A simple high-performance liquid chromatography method was developed for quantitative determination of para red, Sudan I, Sudan II, Sudan III, Sudan IV, canthaxanthin, and astaxanthin in feedstuff. The sample was extracted using acetonitrile and cleaned up on a C(18) SPE column. The residues were analyzed using ultra-performance liquid chromatography coupled to a diode array detector at 500 nm. The mobile phase was acetonitrile-formic acid-water with a gradient elution condition. The external standard curves were calibrated. The mean recoveries of the seven colorants were 62.7-91.0% with relative standard deviation 2.6-10.4% (intra-day) and 4.0-13.2% (inter-day). The detection limits were in the range of 0.006-0.02 mg/kg.

Unique carotenoids in the terrestrial cyanobacterium Nostoc commune NIES-24: 2-hydroxymyxol 2'-fucoside, nostoxanthin and canthaxanthin.

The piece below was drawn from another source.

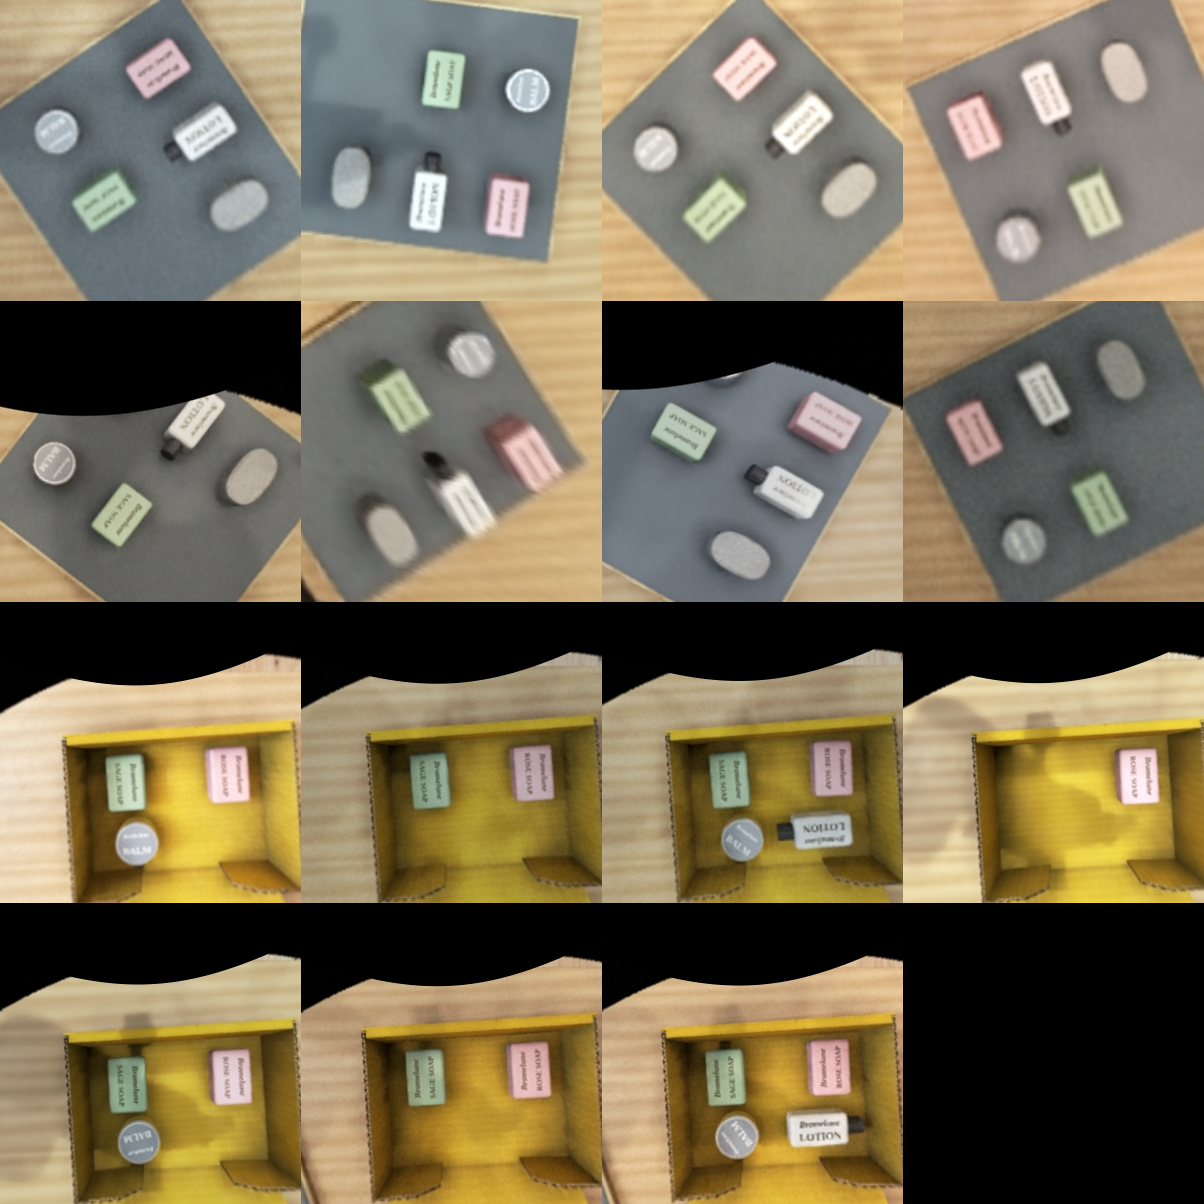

Cyanobacteria produce some carotenoids. We identified the molecular structures, including the stereochemistry, of all the carotenoids in the terrestrial cyanobacterium, Nostoc commune NIES-24 (IAM M-13). The major carotenoid was beta-carotene. Its hydroxyl derivatives were (3R)-beta-cryptoxanthin, (3R,3'R)-zeaxanthin, (2R,3R,3'R)-caloxanthin, and (2R,3R,2'R,3'R)-nostoxanthin, and its keto derivatives were echinenone and canthaxanthin. The unique myxol glycosides were (3R,2'S)-myxol 2'-fucoside and (2R,3R,2'S)-2-hydroxymyxol 2'-fucoside. This is only the second species found to contain 2-hydroxymyxol. We propose possible carotenogenesis pathways based on our identification of the carotenoids: the hydroxyl pathway produced nostoxanthin via zeaxanthin from beta-carotene, the keto pathway produced canthaxanthin from beta-carotene, and the myxol pathway produced 2-hydroxymyxol 2'-fucoside via myxol 2'-fucoside. This cyanobacterium was found to contain many kinds of carotenoids and also displayed many carotenogenesis pathways, while other cyanobacteria lack some carotenoids and a part of carotenogenesis pathways compared with this cyanobacterium.

[Simultaneous determination of canthaxanthin and astaxanthin in feedstuffs using solid phase extraction-reversed-phase high performance liquid chromatography].

A method was developed for the simultaneous determination of canthaxanthin and astaxanthin in feedstuffs using reversed-phase high performance liquid chromatography (RP-HPLC). The sample was extracted by acetonitrile, and cleaned up by an LC-NH2 column. An Agilent ZORBAX Eclipse XDB-C18 analytical column (150 mm x 4.6 mm, 5 microm) was used and kept at 25 degrees C. Acetonitrile-methanol (95 : 5, v/v) was used as the mobile phase at a flow rate of 1.0 mL/min. The detection was performed by a diode array detector at 474 nm. The quantitive analysis of external standard calibration curves was used. The linear ranges of the method for canthaxanthin and astaxanthin were 1.0 - 30.0 mg/L (r = 0.999 0) and 1.0 - 20.0 mg/L (r = 0.999 1), respectively. The average recoveries were 90% - 101% with the relative standard deviations of 0.62% - 3.68%. The detection limits were 0.84 and 0.60 mg/L for canthaxanthin and astaxanthin, respectively. The method is simple, precise, sensitive and reproductive. It can be used to determine the contents of canthaxanthin and astaxanthin in feedstuffs.